Scenariusz znany z niedawnego filmu "Czerwona jaskółka" został ujawniony w środę w rządowym memorandum, które przedstawiło powody, dla których prokuratura uważa, że 29-letnia powinna pozostać w areszcie do czasu procesu.
W czasie środowego przesłuchania przed sądem federalnym Butina nie przyznała się do bycia niezarejestrowanym zagranicznym agentem wpływu. Decyzją sądu pozostanie w areszcie.
Adwokat Butiny powiedział, że jego klientka, która przyjechała do USA w 2016 roku na podstawie wizy studenckiej, pozostanie na terenie Stanów Zjednoczonych. Jednak prokuratorzy argumentowali, że jest zbyt duże ryzyko, przy braku korzeni w Ameryce i silnych powiązaniach z rosyjskim wywiadem, że będzie próbowała uciec.
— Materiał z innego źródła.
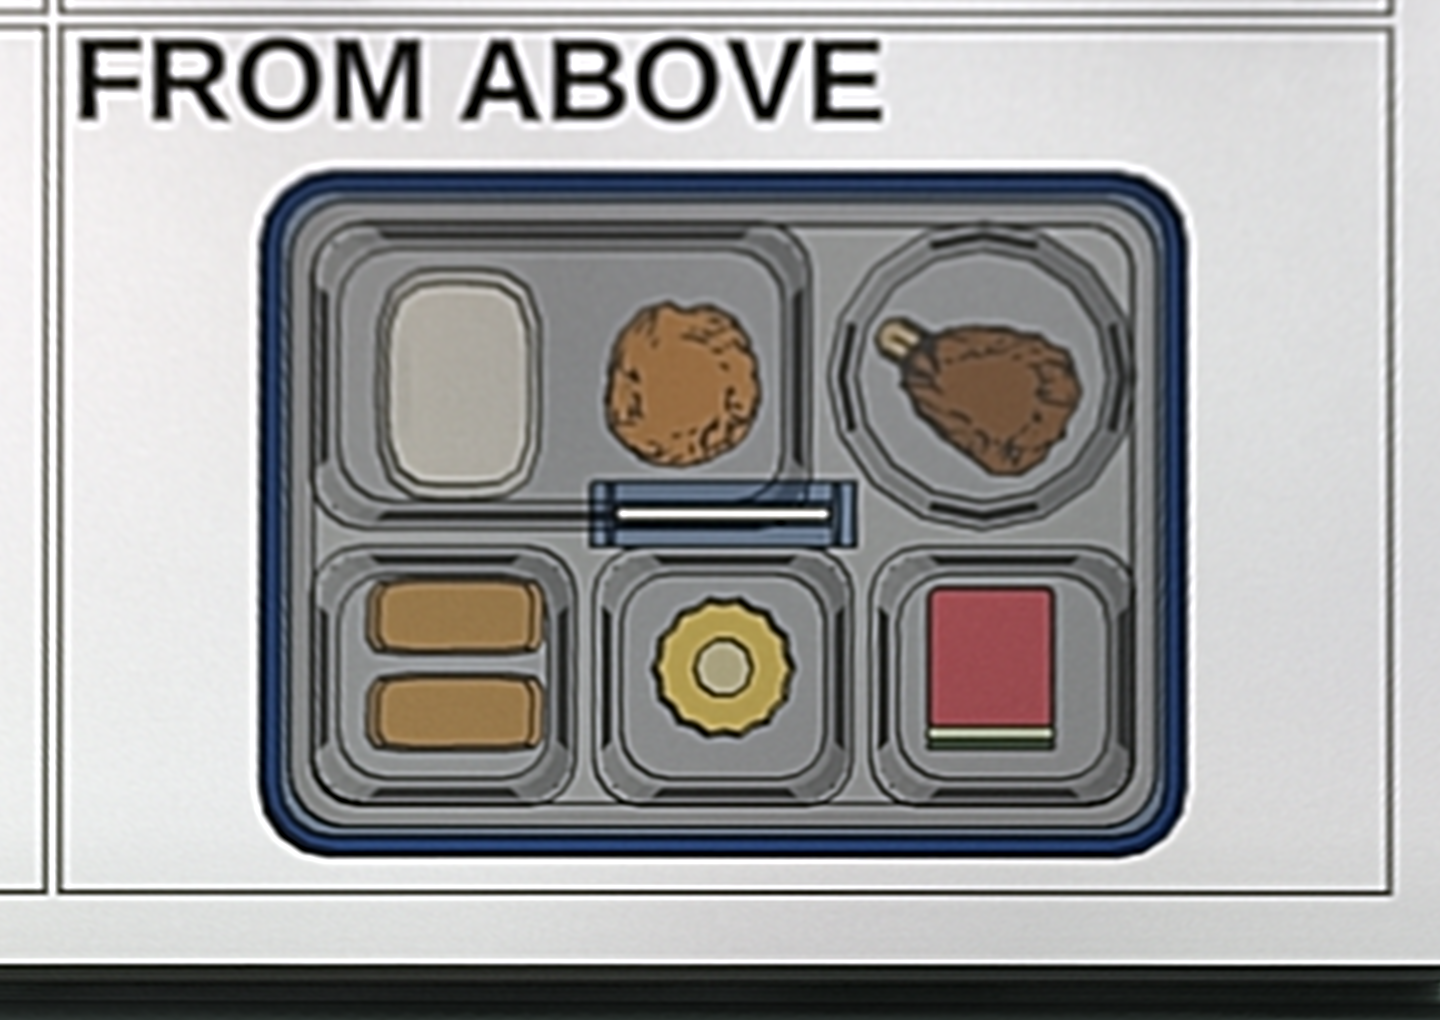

W dokumentach sądowych prokuratorzy stwierdzili, że jej jedynym związkiem z USA jest "osobisty związek" z niezidentyfikowanym Amerykaninem, którym - jak twierdzi "Washington Post" - Paul Erickson, aktywista NRA, którego nazwisko już w styczniu pojawiło się w doniesieniach o wpływie Rosji na wybory w USA. "New York Times" pisał w styczniu, że Erickson w maju 2016 roku, podczas kampanii wyborczej Donalda Trumpa, pisał do jednego z doradców wyjaśniając, że "utrzymuje nieformalną łączność z Kremlem prezydenta Putina" i proponując swoje pośrednictwo w zorganizowaniu spotkania z przedstawicielem Rosji w trakcie ogólnokrajowej konwencji NRA w Louisville.
Jednak prokuratorzy zaznaczają, że relacja Butiny z Ericksonem była "obłudna", sugerując, że w istocie nie była ona zainteresowana samym mężczyzną, a wykorzystywała go do realizacji swoich celów. "Wydaje się, że Butina traktuje to (związek) jako po prostu konieczny aspekt swoich działań" - mówi notatka prokuratorów.